Musea met kwetsbare historische en hedendaagse collecties van onder andere schilderijen maken gebruik van in-situ stikstoftoepassing in behandelkamers, ook aangeduid als lage zuurstof kamers. Dit geldt onder andere voor het Collectie Centrum Nederland te Amersfoort, het gezamenlijke depot van het Rijksmuseum, Paleis Het Loo, het Nederlands Openluchtmuseum en de Rijksdienst voor het Cultureel Erfgoed. De techniek wordt toegepast om aantasting door insecten tegen te gaan.

In-situ stikstoftoepassing valt binnen de werkingssfeer van de Biocidenverordening, maar kan niet als biocide worden toegelaten omdat de werkzame stof in-situ stikstof niet is goedgekeurd en niet verdedigd wordt in het Europees werkprogramma voor stoffen onder de Biocidenverordening.

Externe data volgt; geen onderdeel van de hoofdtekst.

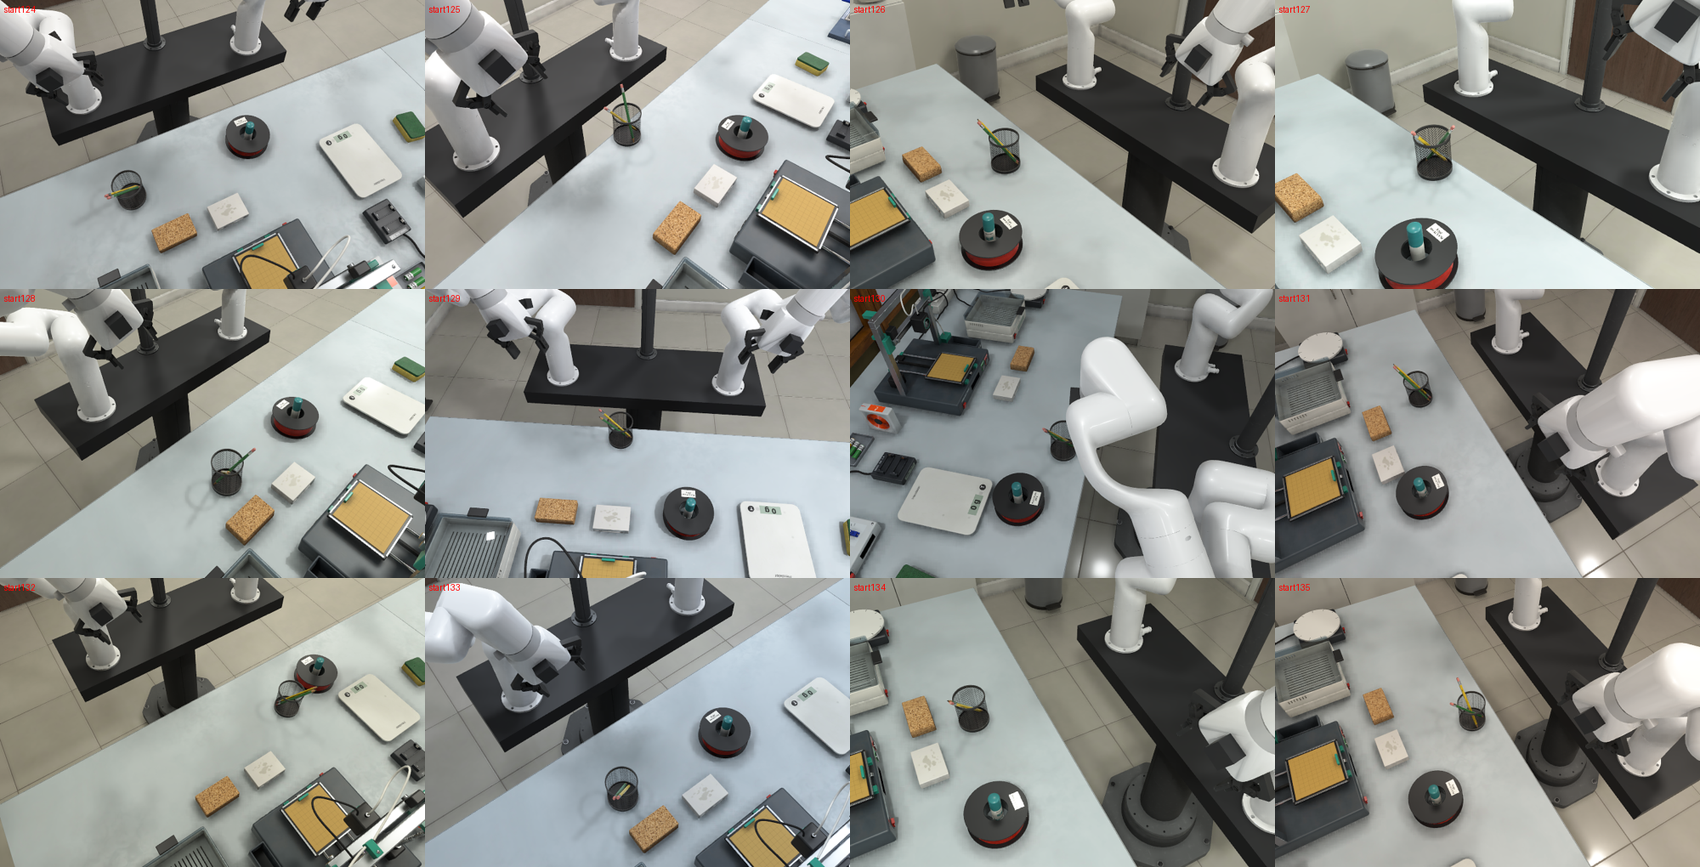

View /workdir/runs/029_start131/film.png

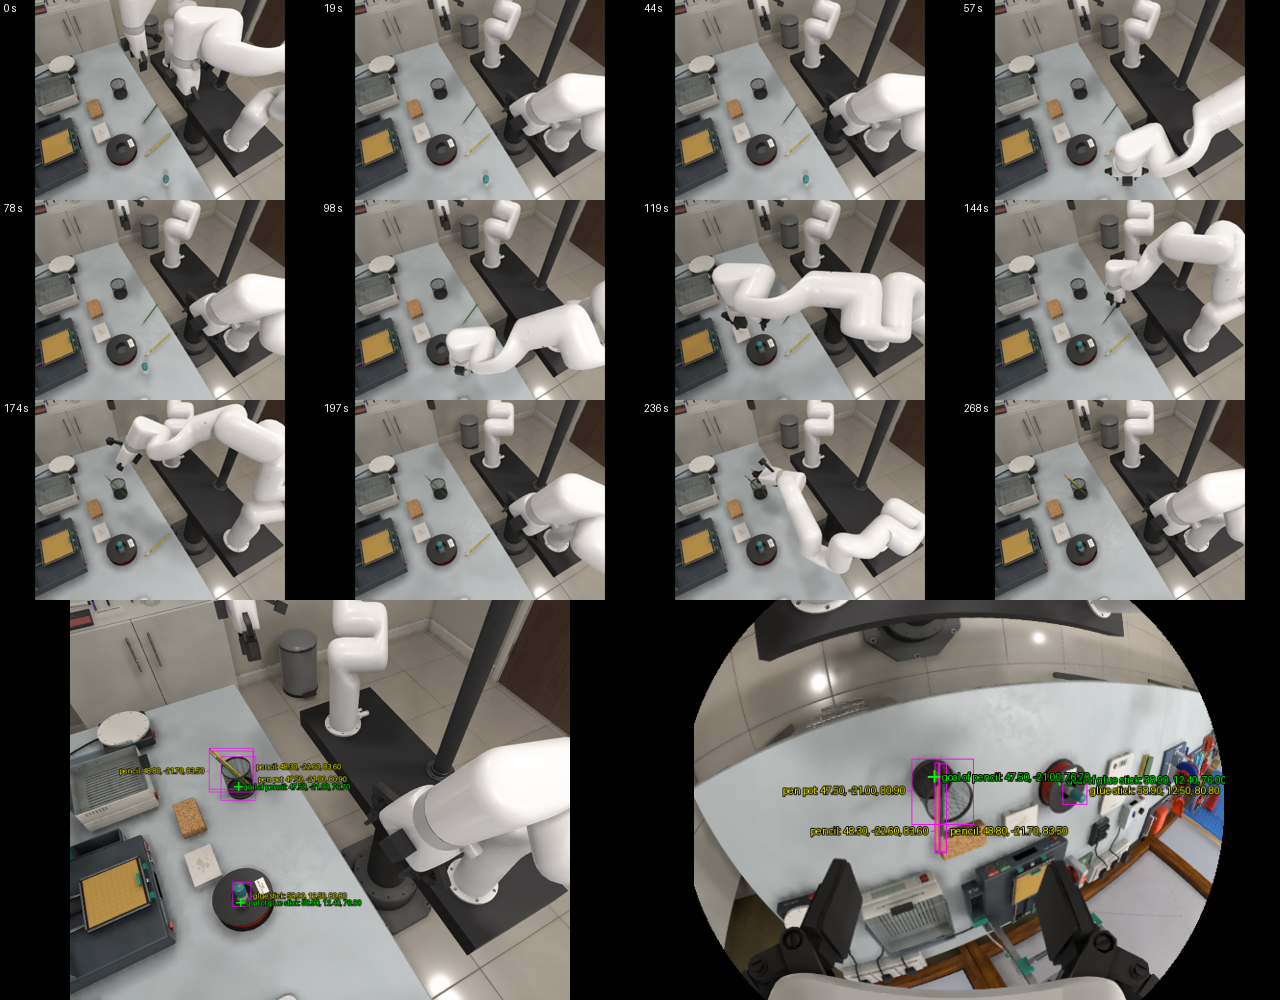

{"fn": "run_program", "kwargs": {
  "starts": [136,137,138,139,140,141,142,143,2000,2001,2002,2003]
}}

Vanwege het grote belang van in-situ stikstoftoepassing voor de museumwereld en het ontbreken van geschikte alternatieven, met name voor gevoelige collecties, heb ik op basis van artikel 55(3) van de Biocidenverordening de Europese Commissie gevraagd toe te staan dat ter bescherming van cultureel erfgoed voor in-situ stikstoftoepassing een nationale toelating mag worden verleend. Deze toestemming is door de Commissie verleend.

Voor de periode die gemoeid was met de aanvraag van deze toestemming van de Europese Commissie en vervolgens de toelating in Nederland door het College voor de toelating van gewasbeschermingsmiddelen en biociden (Ctgb), heeft mijn voorganger u per brief van 3 juli 2020 verzocht om, gelet op Aanwijzing 14 van de (Regeling vaststelling) Aanwijzingen inzake de rijkinspecties, bij een eventuele constatering van in-situ stikstoftoepassing ter bescherming van cultureel erfgoed door musea of in hun opdracht handelende instanties, geen handhavingsbesluit te nemen vanwege overtreding van het verbod van artikel 43 van de Wet gewasbeschermingsmiddelen en biociden.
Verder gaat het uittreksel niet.